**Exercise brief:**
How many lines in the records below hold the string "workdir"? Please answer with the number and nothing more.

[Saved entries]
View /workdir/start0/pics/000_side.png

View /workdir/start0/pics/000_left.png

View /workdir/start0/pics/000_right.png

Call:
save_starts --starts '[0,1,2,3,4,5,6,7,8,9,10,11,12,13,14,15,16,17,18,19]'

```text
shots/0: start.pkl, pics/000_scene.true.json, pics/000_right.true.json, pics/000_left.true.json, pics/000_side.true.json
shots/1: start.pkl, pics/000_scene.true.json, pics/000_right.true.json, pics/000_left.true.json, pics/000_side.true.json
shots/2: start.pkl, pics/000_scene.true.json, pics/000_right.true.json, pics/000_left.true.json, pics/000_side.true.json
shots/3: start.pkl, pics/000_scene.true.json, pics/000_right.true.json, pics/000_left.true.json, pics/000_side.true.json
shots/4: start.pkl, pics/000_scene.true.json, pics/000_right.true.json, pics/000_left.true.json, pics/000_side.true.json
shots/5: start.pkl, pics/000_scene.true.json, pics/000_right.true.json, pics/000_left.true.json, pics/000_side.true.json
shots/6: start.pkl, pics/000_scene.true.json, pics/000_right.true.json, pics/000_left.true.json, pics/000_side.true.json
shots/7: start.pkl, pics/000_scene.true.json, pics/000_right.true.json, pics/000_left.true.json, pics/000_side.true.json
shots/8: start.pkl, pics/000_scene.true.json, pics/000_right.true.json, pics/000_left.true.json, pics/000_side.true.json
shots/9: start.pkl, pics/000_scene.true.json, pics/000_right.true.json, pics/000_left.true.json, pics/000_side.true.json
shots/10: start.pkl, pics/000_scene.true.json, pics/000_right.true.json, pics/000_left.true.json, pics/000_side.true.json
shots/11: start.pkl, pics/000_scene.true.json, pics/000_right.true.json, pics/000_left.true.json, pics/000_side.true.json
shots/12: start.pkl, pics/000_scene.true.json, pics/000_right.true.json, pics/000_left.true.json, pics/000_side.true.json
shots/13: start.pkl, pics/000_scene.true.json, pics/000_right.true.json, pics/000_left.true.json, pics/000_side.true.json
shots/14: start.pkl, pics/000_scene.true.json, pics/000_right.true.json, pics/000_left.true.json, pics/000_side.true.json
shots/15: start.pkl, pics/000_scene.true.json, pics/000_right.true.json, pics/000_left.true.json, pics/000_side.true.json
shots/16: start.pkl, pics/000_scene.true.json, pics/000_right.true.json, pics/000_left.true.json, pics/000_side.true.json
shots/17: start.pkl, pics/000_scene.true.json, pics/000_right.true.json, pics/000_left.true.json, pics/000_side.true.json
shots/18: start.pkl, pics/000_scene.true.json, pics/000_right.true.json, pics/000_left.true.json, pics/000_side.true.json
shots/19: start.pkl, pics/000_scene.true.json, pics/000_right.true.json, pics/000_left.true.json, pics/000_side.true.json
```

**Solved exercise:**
3